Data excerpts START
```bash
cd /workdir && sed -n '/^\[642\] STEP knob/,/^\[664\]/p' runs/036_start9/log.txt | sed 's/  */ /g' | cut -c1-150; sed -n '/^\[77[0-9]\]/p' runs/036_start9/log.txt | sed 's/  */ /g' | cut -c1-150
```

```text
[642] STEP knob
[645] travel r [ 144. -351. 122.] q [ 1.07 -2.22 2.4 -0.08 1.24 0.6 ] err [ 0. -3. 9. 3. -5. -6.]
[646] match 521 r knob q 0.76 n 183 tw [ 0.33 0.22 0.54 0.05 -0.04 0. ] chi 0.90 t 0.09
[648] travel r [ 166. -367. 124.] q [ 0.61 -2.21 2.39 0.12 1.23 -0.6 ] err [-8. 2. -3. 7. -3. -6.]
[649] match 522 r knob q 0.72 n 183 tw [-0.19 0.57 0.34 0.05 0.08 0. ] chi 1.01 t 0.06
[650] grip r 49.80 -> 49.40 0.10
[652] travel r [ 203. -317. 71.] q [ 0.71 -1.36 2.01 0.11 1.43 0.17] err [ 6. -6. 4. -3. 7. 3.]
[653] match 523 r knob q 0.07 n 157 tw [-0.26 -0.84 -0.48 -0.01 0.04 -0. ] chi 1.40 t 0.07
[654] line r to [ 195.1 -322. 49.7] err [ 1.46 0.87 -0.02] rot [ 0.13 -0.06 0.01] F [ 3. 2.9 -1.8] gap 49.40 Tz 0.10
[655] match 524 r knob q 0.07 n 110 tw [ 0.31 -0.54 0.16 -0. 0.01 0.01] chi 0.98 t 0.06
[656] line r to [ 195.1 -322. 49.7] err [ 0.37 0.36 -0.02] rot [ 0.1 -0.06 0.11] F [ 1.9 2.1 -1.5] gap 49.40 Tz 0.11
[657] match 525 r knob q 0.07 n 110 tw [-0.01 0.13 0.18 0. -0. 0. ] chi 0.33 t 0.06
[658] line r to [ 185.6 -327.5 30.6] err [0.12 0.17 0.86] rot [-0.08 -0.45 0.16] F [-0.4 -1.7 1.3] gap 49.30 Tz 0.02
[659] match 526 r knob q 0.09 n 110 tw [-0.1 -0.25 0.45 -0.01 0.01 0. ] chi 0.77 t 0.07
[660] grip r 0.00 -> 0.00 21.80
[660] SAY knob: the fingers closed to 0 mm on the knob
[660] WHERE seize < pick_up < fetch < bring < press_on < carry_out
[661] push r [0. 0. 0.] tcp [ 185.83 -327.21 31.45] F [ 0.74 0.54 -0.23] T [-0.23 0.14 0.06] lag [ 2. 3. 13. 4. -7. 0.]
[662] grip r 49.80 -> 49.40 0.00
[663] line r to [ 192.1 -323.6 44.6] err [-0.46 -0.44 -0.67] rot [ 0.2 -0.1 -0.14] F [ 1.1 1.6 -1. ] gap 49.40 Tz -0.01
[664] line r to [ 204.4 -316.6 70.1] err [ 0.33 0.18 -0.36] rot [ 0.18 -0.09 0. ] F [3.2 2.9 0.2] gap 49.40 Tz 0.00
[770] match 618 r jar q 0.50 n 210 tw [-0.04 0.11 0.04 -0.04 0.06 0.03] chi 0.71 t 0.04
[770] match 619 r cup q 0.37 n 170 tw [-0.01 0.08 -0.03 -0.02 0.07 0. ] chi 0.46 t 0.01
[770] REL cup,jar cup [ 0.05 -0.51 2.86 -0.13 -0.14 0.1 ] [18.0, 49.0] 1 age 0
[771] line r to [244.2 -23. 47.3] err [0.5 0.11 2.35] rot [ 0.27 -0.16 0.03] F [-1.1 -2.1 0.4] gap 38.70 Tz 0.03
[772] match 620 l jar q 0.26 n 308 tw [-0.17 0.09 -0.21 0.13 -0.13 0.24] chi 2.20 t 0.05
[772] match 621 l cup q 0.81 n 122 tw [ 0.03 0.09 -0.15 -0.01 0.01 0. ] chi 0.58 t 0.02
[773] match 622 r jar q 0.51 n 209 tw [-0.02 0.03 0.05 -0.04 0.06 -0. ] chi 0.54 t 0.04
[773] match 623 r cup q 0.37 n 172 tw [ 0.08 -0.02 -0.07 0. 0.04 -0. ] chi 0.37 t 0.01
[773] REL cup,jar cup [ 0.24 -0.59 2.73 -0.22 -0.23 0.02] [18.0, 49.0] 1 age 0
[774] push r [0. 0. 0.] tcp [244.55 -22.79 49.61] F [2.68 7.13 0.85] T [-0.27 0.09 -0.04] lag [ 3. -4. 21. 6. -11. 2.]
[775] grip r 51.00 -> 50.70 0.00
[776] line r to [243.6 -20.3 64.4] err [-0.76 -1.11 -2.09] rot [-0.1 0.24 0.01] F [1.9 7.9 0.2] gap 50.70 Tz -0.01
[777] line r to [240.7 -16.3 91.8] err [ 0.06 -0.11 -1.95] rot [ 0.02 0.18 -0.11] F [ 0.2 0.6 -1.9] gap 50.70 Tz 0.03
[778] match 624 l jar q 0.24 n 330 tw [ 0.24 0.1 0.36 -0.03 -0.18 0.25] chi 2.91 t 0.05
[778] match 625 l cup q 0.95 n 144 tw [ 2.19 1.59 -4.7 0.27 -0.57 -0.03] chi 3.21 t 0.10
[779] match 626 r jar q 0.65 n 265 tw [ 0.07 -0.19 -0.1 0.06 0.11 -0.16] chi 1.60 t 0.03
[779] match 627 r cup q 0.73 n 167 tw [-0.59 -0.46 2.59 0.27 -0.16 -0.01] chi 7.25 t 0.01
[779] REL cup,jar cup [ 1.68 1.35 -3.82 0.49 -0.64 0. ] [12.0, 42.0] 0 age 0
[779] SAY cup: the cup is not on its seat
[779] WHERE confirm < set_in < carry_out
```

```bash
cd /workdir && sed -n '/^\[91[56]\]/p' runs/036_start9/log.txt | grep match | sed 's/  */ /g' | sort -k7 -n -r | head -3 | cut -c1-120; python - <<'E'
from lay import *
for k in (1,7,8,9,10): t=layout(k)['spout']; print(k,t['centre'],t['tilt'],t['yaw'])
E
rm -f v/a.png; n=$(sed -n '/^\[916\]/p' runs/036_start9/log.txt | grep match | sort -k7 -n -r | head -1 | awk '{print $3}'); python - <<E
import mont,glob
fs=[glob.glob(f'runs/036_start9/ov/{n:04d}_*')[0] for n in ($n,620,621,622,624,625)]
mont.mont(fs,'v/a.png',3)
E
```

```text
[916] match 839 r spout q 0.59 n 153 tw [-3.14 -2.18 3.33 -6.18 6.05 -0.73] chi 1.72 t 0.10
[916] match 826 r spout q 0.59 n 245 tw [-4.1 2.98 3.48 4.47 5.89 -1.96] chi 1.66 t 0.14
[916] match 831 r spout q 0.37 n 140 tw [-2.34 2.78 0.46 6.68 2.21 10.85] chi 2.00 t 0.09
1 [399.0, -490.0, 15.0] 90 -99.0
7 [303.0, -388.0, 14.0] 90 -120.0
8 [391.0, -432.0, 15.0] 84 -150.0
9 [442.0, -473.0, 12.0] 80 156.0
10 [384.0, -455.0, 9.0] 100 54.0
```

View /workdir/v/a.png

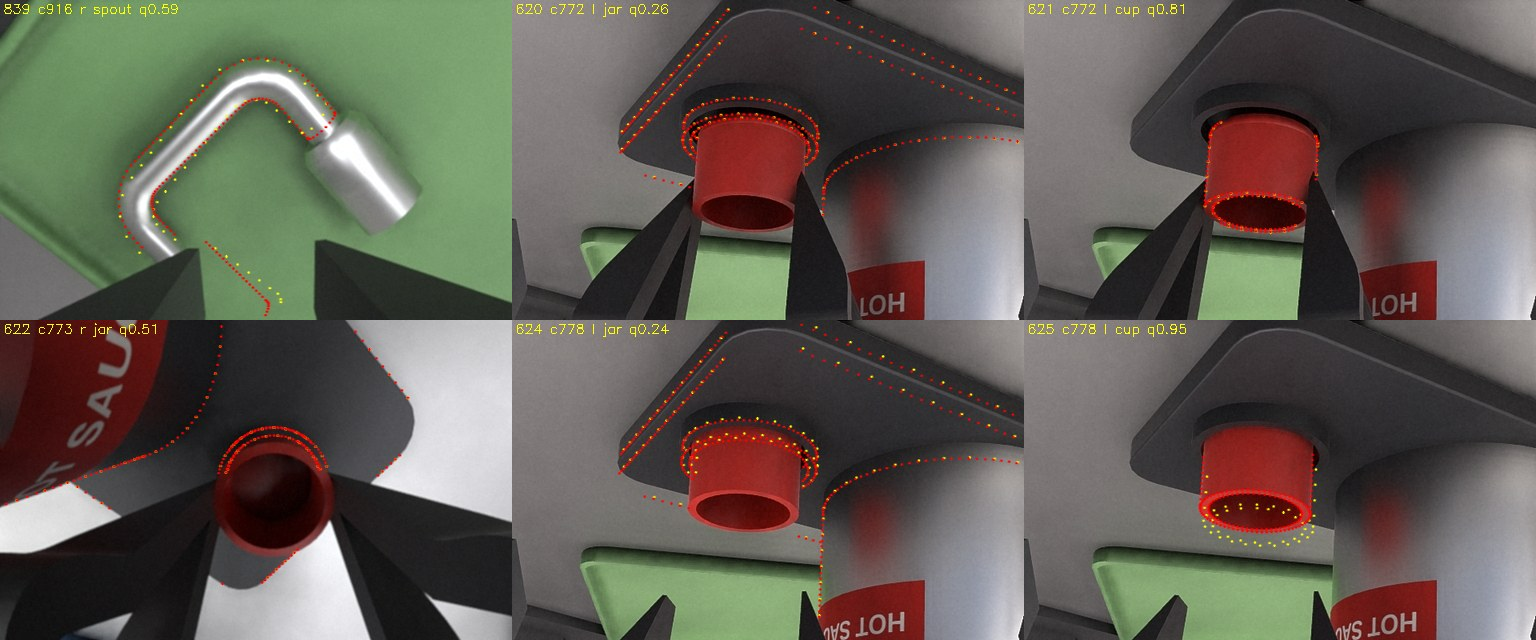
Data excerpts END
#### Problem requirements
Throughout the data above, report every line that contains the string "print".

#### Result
for k in (1,7,8,9,10): t=layout(k)['spout']; print(k,t['centre'],t['tilt'],t['yaw'])
rm -f v/a.png; n=$(sed -n '/^\[916\]/p' runs/036_start9/log.txt | grep match | sort -k7 -n -r | head -1 | awk '{print $3}'); python - <<E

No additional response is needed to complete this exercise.